I can identify with what Xu Xiaomin has written about wedding practices in Shanghai. In the United States, too, there are certain expectations about how expensive a wedding gift should be.

There is no set amount that a guest to a marriage party is supposed to spend. But the bride and groom pick and choose what gifts are acceptable by setting up a bridal registry. Often, the gifts they like to receive are rather costly. As a college student working hard to support myself, I feel the money spent on attending a wedding party can be a heavy burden.

I work for an upscale catering company in Philadelphia where couples spend thousands of dollars on their wedding.
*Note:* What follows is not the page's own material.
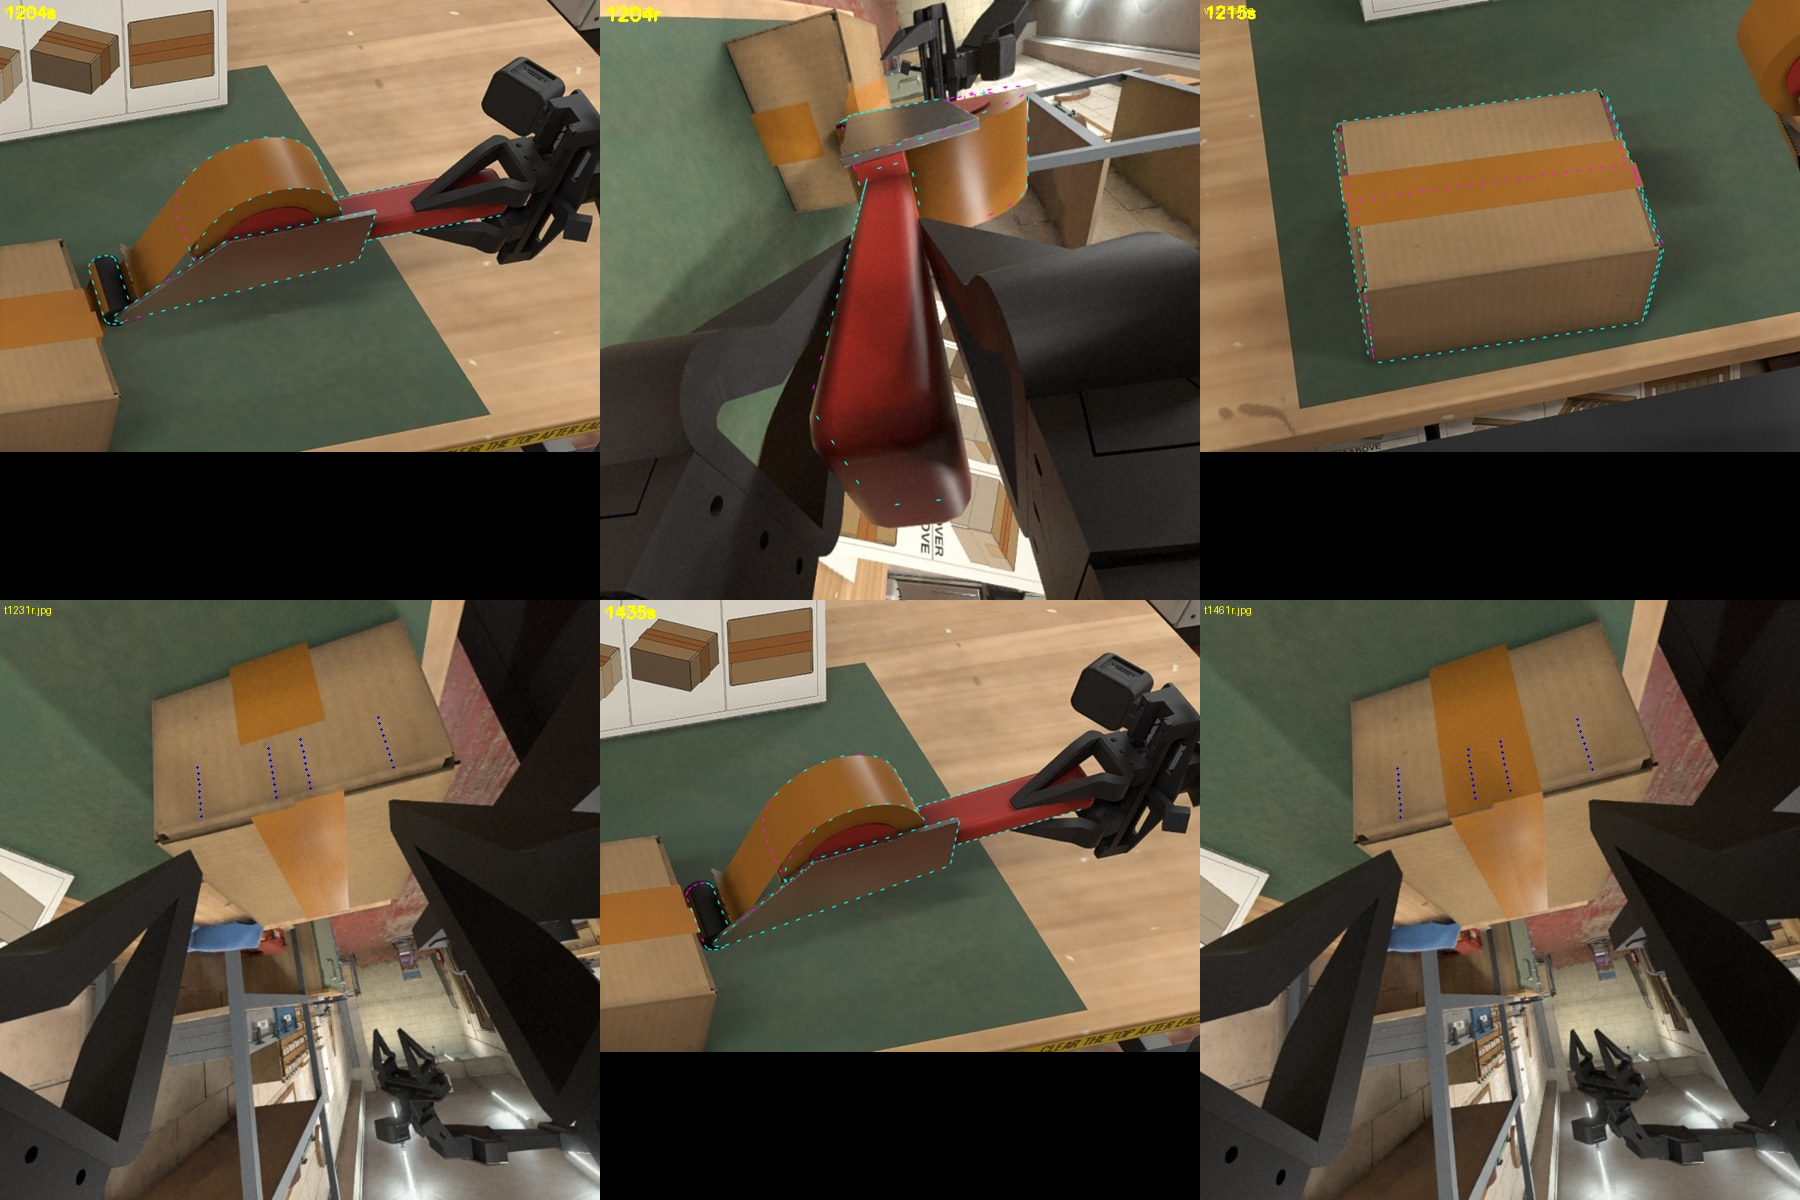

But why should friends and family members provide the money to make a couple's dream come true? Why cannot couples save for such an occasion? Weddings are becoming more materialistic and their meaning is getting lost. The prevailing standards are not only unfair to guests, but also shift the focus away from the romantic aspect of the ceremony. So, we should stop ogling at engagement rings and designer gowns, and move our focus back to what weddings are supposed to be really about.

Natalie Wimberg, via e-mail

Readers' comments are welcome. Please send your e-mail to opinion@chinadaily.com.cn or letters@chinadaily.com.cn or to the individual columnists. China Daily reserves the right to edit all letters. Thank you.

(China Daily 10/15/2010 page9)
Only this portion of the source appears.